The finback catsharks are a small family, the Proscylliidae, of ground sharks. They can be found in warm seas worldwide and are often the most numerous and common shark in tropical regions. They are generally less than 1 m in length, and are slow-moving predators that feed on bony fish and small invertebrates. Although some bear live young, the majority lay eggs with almost fully developed young; these egg cases, known as "mermaid's purses", are unique in appearance to each species.

== Taxonomy ==

=== Genus Proscyllium Hilgendorf 1904===
- Graceful catshark (Proscyllium habereri) was first discovered by Hildendorf in 1901.
- Proscyllium venustum is found in temperate regions. It is distributed along the Northwest Pacific, primarily Japan. These sharks are oviparous; they lay eggs in pairs in which the embryos feed solely on yolk. This species is considered harmless to humans.
- Magnificent catshark (Proscyllium magnificum) A newly discovered species within the family Proscyllidae, it has little supporting research. It is tan in coloration with dark spots and blotches. The body is considered slender and firm. This species grows to be at least 450 mm in length. They have been found in tropical waters throughout the eastern Indian Ocean off the coast of Myanmar.

=== Genus Eridacnis H. M. Smith, 1913===
- Pygmy ribbontail catshark (Eridacnis radcliffei) It is known to be one of the smallest sharks within its species, with a maximum length around 257 mm. It is distributed in the waters surrounding the Philippines, along with the Indo-West Pacific Ocean. They are found located near muddy bottoms of the continental shelves. It is not a species directly targeted by the fishing industry; however, it is negatively impacted as bycatch by the shrimping industry due to shrimp being its primary food source. They are considered harmless to humans.
- Cuban ribbontail catshark (Eridacnis barbouri), can be found in deep water along the upper continental shelf. They are distributed throughout the western central Atlantic. Their primary food source is small fishes, crustaceans, and cephalopods. Having two young per litter, ranging in size at birth to over 10 cm, this species is ovoviviparous. This species is viewed as harmless to humans.
- African ribbontail catshark (Eridacnis sinuans), is grey-brown in color. They are distributed within the western Indian Ocean, but confined to the South Africa, Mozambique, and Tanzania. This species is primarily found along the upper continental shelf in deep water. This species feeds on small bony fishes, crustaceans, and cephalopods. Their ovoviviparous reproductive system allows them to have two young per litter between 15 and 17 cm in length when born. This species is also considered harmless to humans.

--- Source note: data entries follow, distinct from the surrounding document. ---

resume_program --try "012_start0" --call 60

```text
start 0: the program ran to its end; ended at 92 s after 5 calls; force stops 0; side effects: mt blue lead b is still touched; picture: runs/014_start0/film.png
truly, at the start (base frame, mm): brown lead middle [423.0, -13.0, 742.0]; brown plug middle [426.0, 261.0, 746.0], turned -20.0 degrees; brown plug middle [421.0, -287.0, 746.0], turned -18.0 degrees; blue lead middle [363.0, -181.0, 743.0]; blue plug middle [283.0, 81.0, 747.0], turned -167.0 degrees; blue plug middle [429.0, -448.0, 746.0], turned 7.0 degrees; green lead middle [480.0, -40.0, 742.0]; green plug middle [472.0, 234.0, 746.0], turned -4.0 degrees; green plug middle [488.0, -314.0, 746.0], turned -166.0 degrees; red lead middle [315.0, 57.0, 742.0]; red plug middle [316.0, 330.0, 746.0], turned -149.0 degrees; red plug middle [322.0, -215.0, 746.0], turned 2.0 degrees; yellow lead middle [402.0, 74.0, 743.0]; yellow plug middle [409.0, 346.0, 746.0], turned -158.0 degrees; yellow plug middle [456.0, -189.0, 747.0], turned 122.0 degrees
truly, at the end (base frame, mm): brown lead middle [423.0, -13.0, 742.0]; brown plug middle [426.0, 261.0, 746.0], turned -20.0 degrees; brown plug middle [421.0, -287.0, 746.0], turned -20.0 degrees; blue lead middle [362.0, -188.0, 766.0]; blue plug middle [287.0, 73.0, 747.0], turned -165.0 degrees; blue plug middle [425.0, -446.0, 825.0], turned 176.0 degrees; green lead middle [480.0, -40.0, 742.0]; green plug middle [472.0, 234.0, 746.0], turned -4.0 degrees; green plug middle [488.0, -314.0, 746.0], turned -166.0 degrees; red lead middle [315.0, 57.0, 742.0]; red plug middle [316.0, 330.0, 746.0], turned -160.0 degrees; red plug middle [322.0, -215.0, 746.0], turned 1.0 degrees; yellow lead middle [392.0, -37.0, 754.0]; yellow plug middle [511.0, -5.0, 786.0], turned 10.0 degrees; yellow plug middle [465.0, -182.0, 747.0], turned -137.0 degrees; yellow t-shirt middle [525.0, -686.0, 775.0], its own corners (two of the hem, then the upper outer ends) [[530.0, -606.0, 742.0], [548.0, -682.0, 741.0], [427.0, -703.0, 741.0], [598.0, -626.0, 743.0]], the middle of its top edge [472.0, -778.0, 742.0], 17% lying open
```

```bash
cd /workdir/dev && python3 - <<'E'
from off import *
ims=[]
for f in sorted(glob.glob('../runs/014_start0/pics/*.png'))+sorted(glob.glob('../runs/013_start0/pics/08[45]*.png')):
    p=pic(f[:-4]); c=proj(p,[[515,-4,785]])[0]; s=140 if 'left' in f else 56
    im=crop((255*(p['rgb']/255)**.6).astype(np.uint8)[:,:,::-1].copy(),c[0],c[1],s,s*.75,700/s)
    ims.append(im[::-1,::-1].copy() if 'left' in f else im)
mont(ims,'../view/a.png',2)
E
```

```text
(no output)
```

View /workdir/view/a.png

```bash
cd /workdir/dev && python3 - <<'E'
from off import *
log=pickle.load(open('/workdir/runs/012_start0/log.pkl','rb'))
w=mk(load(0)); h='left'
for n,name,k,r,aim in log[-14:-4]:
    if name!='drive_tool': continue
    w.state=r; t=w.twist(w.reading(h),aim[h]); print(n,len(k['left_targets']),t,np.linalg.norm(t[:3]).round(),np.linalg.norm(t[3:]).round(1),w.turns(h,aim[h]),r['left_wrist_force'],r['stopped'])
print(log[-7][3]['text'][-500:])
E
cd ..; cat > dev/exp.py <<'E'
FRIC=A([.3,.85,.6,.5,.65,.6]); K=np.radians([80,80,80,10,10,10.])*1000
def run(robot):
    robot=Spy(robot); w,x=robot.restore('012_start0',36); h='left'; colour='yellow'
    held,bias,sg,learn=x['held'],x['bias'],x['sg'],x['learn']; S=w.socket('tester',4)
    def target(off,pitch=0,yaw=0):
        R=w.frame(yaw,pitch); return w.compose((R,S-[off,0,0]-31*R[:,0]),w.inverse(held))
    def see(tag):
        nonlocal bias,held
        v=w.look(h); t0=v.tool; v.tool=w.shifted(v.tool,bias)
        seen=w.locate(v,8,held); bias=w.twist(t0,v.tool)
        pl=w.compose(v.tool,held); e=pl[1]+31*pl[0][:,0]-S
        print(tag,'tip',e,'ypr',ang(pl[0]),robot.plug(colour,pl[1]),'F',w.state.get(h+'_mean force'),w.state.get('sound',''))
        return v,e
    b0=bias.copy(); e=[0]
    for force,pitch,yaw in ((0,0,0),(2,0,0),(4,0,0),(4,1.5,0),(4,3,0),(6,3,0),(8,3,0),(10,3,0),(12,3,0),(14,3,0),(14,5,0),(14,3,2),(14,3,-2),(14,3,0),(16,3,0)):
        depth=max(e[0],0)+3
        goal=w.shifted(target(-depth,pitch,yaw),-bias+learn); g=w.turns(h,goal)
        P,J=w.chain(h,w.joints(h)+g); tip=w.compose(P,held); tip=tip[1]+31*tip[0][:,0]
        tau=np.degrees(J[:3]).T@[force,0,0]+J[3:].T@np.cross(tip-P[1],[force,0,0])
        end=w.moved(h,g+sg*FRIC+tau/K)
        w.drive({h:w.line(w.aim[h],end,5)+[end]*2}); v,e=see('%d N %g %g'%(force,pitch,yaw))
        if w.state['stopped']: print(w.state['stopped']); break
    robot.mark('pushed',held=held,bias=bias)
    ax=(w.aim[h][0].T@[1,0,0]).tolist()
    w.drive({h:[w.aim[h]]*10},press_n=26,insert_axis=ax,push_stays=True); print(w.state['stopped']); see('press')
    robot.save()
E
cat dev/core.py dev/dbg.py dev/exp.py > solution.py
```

=== Genus Ctenacis Compagno, 1973===

The harlequin catshark (Ctenacis fehlmanni) has some unique characteristics that set it aside from the others. Its large mouth, small teeth and large pharynx with gill raker papillae make it unique among the family Proscyllidae. They are found in the tropical outer continental shelves of the western Indian Ocean, off the coast of Somalia, feeding on very small invertebrates. They are oviparous, laying paired eggs in which their embryos feed solely on yolk.

== Distribution ==
Found primarily along the continental shelves, these species are scattered throughout the world. They have been documented and seen primarily in: Japan, Myanmar, the Philippines, South Africa, Mozambique, Tanzania, and Somalia.

== Lifecycle ==

=== Reproduction ===
Within this family, species are either oviparous or ovoviviparous. Oviparous refers to many benthic sharks that lay their eggs on the seafloor and attach them to a substrate. The eggs have a hard and leathery shell surrounding them to serve as protection. The eggs feed solely on the yolk present within the casing. Other species within this family are ovoviviparous. Ovoviviparous sharks give birth to live young.

== Human interactions ==
This family of small ground sharks is not targeted by humans for any fishing or food purposes. Although not endangered or threatened, these species are negatively impacted by fisheries as a result of bycatch. The shrimping industry has affected them the most.